La conservation et la beauté des paysages

Il existe une loi du 12 août 1911 pour la conservation de la beauté des paysages (sic). On en redemande, non ?

Cette loi fait obligation à tout concessionnaire de travaux publics, ou exploitant de mines, de restaurer, dans la mesure du possible, l’aspect du sol, en boisant ou en garnissant de végétation les excavations, déblais ou remblais destinés à subsister d’une manière permanente.

Les plantations doivent être exécutées à mesure de l’achèvement partiel successif des travaux.

A défaut de se conformer à cette obligation, le concessionnaire de travaux publics pourra y être contraint par la justice.

L’action sera poursuivie devant le tribunal de première instance du lieu dévasté, à la requête du Procureur du Roi ou à la requête « de tout citoyen belge. »

Relevons d’abord, pour l’anecdote, que la traduction allemande de cette loi a été publiée au Moniteur Belge le 4 décembre 2009, soit presque un siècle plus tard.

Nos compatriotes germanophones doivent parfois se montrer patients.

Il est intéressant de voir qu’en 1911 déjà, le droit d’agir pour la beauté des paysages était reconnu à tout citoyen (même si les belges sont des sujets et non des citoyens puisque nous vivons dans un Royaume et non en République).

A l’époque, en 1911, il semblait naturel de confier à tout citoyen une action d’environnement.

Et pourtant, en droit commun, l’action en réparation ou en prévention du préjudice d’environnement, par essence collectif, s’est toujours heurté à la condition de recevabilité que constitue l’intérêt propre, né et actuel pour agir en justice.

Les choses ont très lentement évolué jusqu’à la loi 12 janvier 1993 concernant un droit d’action en matière de protection de l’environnement, puis la directive 2003/4/CE.

Entre temps, il y a eu la convention d’Aarhus du 25 juin 1998.

Cette convention porte sur l’accès à l’information, la participation du public au processus décisionnel et l’accès à la justice en matière d’environnement.

On mesure aussi le chemin parcouru en un siècle dans l’agression de l’environnement.

Aujourd’hui, ce n’est plus le reboisement ou la plantation des remblais qui mérite attention. C’est la dépollution des sites qui suscite l’attention du législateur.

C’est au cœur de la nature et plus en surface que les coups ont été portés.

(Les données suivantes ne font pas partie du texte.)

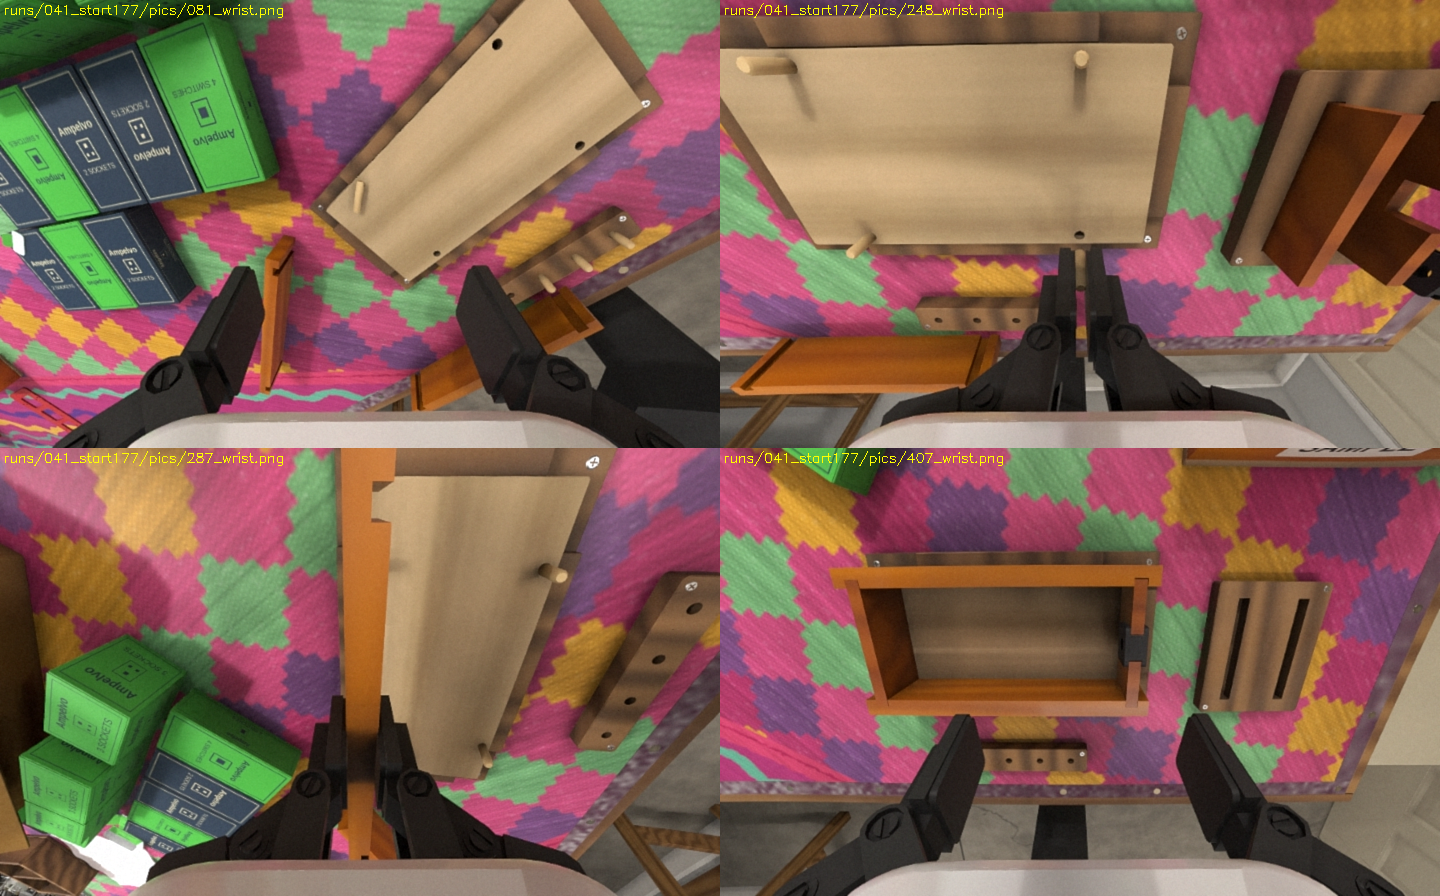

Et on n’a jamais autant parlé d’environnement dans les textes de loi.

Jugez-en, la Constitution elle-même énumère dans les droits fondamentaux, sous l’article 23, 4°, « le droit à la protection d’un environnement sain. »

L’article 1er du Code de l’environnement wallon pose que « l’environnement et, notamment, les espaces, paysages, ressources et milieux naturels, l’air, le sol, l’eau, la diversité et les équilibres biologiques font partie du patrimoine commun des habitants de la Région wallonne et sous-tendent son existence, son avenir et son développement. »

Et l’article 2 ajoute que « toute personne veille à la sauvegarde et contribue à la protection de l’environnement. »

La protection de l’environnement met en œuvre le principe pollueur – payeur, dans l’ordre, l’auteur, l’exploitant et le titulaire de droit réel.

Et parfois même, le décideur ou l’ayant-droit économique au-delà du paravent que constitue une société.

Les articles D.155, § 1er, du Code wallon de l’environnement et 23, § 4, de l’ordonnance bruxelloise du 5 mars 2009 en sont un exemple.

Ces textes posent le principe de la responsabilité des agents économiques au-delà des fictions juridiques.

Un autre moyen consiste dans la criminalisation des atteintes à l’environnement.

En Belgique la transposition de la Directive 2008/99/CE du Parlement européen et du Conseil du 19 novembre 2008 relative à la protection de l’environnement par le droit pénal, est en cours.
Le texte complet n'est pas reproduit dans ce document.